Blenheim bar puts ban on hoodies, caps
Do you agree with Fairweathers bar's decision to ban hoodies and caps from the venue?
People wearing hoodies and caps will be denied entry to a Blenheim bar, in a bid to prevent troublemaking patrons.
An Express reader was appalled when she was told by door staff at Fairweathers Bar on Scott St she had to check her woollen dress coat and pay the $2 charge because the coat had a hood.
"You're not allowed in unless you pay $2 for them to hold your jacket, which seems bizarre in the middle of winter being that half the bar is outdoors," she said.
"I had no bag to carry my wallet and so was forced to carry this around in my hand . . . plus I was left worrying about my coat all night being left unattended."
But Fairweathers Bar owner Warren Croft said staff were addressing the dress standards of patrons after problems with new customers.
Since the closure of The Loft bar on Kinross St in June, Fairweathers was getting a "different element of customers", he said.
"Some of that element isn't complementary to our current clientele."
People wearing hoodies and baseball caps would not be allowed inside the bar in an attempt to keep the clientele standard up, he said.
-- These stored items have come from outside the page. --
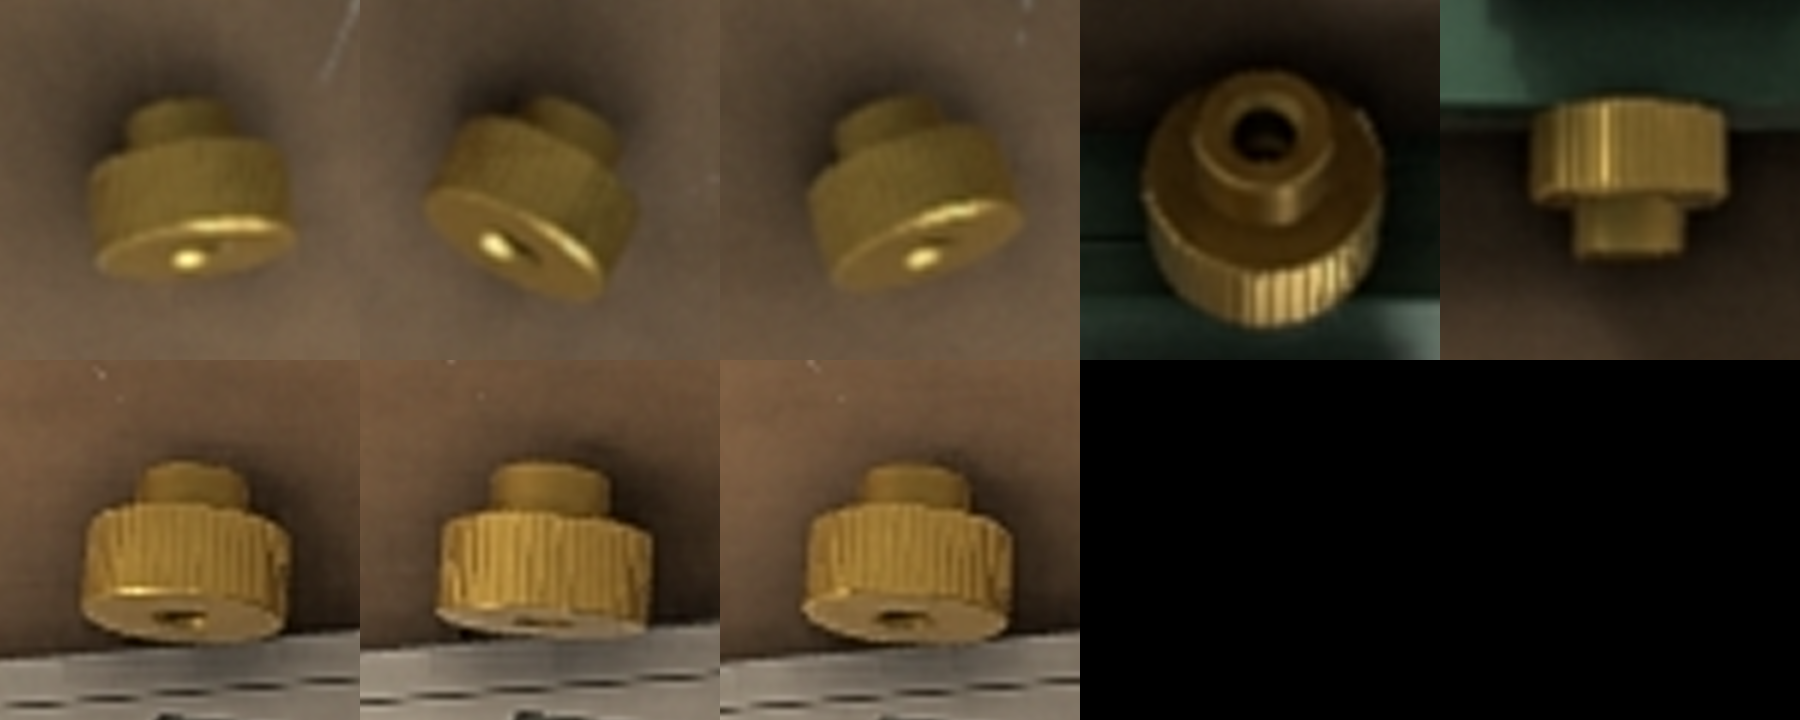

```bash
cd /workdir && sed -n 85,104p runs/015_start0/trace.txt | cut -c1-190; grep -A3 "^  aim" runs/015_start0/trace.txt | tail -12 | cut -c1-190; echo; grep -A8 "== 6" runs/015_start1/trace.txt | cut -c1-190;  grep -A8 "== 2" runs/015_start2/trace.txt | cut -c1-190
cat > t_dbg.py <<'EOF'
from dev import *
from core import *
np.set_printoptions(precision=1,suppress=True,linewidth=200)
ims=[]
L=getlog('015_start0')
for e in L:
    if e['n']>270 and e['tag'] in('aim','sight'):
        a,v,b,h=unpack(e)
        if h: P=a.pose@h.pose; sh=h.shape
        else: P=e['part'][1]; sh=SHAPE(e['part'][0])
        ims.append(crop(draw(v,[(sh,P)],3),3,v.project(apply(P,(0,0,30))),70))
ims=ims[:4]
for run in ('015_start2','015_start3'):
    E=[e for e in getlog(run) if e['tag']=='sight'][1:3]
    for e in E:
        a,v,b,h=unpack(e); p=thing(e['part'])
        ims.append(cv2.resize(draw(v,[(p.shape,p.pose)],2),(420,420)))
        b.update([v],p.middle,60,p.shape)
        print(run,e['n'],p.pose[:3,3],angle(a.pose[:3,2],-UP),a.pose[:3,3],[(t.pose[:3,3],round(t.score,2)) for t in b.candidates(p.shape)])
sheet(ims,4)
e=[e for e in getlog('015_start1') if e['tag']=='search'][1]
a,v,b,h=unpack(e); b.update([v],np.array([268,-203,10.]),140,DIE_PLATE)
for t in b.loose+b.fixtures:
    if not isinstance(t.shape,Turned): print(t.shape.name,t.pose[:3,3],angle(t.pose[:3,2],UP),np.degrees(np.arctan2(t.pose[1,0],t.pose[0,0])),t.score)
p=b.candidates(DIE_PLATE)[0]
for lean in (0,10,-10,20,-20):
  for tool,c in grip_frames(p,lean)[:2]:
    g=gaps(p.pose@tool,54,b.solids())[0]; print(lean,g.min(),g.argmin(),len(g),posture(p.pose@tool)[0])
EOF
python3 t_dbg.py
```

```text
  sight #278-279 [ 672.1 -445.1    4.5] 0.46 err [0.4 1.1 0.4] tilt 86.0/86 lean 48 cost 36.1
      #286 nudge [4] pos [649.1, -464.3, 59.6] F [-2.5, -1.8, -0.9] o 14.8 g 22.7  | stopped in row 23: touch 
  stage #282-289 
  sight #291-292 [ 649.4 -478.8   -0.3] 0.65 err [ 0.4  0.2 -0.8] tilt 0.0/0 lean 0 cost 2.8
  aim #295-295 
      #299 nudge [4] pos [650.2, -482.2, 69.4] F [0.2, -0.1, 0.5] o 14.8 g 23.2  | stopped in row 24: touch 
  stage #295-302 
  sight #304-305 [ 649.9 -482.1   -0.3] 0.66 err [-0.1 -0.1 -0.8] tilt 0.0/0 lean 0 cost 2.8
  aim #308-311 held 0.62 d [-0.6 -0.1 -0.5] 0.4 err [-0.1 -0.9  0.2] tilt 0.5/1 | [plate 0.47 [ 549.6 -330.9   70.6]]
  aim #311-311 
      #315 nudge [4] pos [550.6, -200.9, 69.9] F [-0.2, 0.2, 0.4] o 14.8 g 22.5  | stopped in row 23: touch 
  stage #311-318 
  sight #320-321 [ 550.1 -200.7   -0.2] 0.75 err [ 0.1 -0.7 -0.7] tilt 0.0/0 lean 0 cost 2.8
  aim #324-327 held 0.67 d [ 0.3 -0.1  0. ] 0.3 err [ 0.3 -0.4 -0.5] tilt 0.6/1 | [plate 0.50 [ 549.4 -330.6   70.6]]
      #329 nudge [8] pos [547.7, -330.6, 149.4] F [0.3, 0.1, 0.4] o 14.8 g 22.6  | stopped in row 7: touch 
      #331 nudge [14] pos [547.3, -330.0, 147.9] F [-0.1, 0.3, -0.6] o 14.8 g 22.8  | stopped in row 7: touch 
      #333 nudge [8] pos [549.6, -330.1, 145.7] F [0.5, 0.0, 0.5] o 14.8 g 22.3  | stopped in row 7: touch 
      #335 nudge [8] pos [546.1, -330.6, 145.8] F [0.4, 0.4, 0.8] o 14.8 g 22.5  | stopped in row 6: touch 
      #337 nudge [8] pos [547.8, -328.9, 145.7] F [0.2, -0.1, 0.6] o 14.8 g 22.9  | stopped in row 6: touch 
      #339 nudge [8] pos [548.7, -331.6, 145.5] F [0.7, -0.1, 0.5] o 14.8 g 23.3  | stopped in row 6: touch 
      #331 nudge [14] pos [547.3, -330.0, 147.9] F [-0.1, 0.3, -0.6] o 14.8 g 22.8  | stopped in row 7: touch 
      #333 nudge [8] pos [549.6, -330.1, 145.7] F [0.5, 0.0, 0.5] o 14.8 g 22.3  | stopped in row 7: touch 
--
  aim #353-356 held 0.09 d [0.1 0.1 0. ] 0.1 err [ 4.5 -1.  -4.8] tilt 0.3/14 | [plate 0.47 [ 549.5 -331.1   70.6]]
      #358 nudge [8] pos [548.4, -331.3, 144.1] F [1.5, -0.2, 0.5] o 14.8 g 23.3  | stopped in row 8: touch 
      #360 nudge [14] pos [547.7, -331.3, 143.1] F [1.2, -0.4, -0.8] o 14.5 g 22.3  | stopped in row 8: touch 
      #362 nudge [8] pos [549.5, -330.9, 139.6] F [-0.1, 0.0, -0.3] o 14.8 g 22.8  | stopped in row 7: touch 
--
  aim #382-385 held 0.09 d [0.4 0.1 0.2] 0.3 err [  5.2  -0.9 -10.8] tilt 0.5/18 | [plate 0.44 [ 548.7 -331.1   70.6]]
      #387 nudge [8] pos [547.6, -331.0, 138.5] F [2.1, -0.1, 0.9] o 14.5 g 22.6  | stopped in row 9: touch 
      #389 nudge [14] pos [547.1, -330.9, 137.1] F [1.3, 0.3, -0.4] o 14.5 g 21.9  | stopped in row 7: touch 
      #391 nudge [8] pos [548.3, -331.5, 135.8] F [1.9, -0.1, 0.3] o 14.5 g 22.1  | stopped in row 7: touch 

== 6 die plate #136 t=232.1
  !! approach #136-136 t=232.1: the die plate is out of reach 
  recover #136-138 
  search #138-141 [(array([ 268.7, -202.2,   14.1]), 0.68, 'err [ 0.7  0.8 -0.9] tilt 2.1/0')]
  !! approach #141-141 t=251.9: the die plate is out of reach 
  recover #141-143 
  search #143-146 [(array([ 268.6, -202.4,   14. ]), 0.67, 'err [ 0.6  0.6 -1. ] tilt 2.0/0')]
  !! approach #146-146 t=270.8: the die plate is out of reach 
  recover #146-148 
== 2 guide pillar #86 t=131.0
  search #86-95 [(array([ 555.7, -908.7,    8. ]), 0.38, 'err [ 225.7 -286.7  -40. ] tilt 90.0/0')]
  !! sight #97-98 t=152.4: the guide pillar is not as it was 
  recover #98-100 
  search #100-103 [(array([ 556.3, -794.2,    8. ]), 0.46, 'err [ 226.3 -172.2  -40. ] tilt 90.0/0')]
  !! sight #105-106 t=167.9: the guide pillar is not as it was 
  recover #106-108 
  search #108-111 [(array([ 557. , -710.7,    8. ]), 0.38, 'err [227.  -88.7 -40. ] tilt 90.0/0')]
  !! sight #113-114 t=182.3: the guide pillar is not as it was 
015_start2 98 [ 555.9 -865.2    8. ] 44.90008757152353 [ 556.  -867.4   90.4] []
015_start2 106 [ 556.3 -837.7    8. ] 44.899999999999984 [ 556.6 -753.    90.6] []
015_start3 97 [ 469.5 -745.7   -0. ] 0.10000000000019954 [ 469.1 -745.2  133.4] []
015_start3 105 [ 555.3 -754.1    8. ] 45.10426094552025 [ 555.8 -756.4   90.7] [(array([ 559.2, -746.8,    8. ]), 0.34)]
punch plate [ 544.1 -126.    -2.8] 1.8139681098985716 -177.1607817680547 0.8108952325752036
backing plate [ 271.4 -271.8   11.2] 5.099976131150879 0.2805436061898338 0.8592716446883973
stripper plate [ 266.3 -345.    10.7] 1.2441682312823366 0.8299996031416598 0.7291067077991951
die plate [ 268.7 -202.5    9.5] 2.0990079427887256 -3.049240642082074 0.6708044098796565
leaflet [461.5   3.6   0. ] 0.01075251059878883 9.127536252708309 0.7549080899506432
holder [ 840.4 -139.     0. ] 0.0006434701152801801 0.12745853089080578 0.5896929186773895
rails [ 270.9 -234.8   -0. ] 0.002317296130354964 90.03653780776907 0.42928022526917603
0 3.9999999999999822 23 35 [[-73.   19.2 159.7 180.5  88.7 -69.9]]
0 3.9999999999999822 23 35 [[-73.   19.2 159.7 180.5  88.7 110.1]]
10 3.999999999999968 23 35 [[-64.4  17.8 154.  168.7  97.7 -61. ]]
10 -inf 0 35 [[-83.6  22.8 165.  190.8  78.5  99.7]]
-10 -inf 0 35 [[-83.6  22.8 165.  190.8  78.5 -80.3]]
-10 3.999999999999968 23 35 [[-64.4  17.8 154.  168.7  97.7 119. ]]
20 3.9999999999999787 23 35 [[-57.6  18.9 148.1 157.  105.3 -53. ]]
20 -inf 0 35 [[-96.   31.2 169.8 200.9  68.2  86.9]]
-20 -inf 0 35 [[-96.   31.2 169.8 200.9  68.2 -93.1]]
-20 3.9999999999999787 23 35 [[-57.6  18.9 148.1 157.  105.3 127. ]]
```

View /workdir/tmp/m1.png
"We've had a few issues," he said. "Some of our staff members have been threatened."
He would not comment further but said the problem began when The Loft bar closed.
Door staff were refusing entry to customers identified as troublemakers, Croft said.
"Changing the dress code was an easy way to initially do that," he said.
"I'm just trying to protect the establishment and our staff."
Police were aware of the problem and were working with staff to monitor customer behaviour.
"We don't have to give a reason for refusal of service or denying someone entry," he said.
"We're asking our regular customers to be a bit adaptable while we work through this problem."
He admitted the woman wearing a dress coat with a hood should not have been made to take it off and check it.
Some staff had been a bit strict with the new rule and needed to use their discretion, he said.
"At the end of the day, there's a difference between a nice jacket with a hood and a rough-style hoodie with the hood up and a baseball cap under it," he said. "We're just trying to create a friendly environment where people can have a safe and enjoyable time."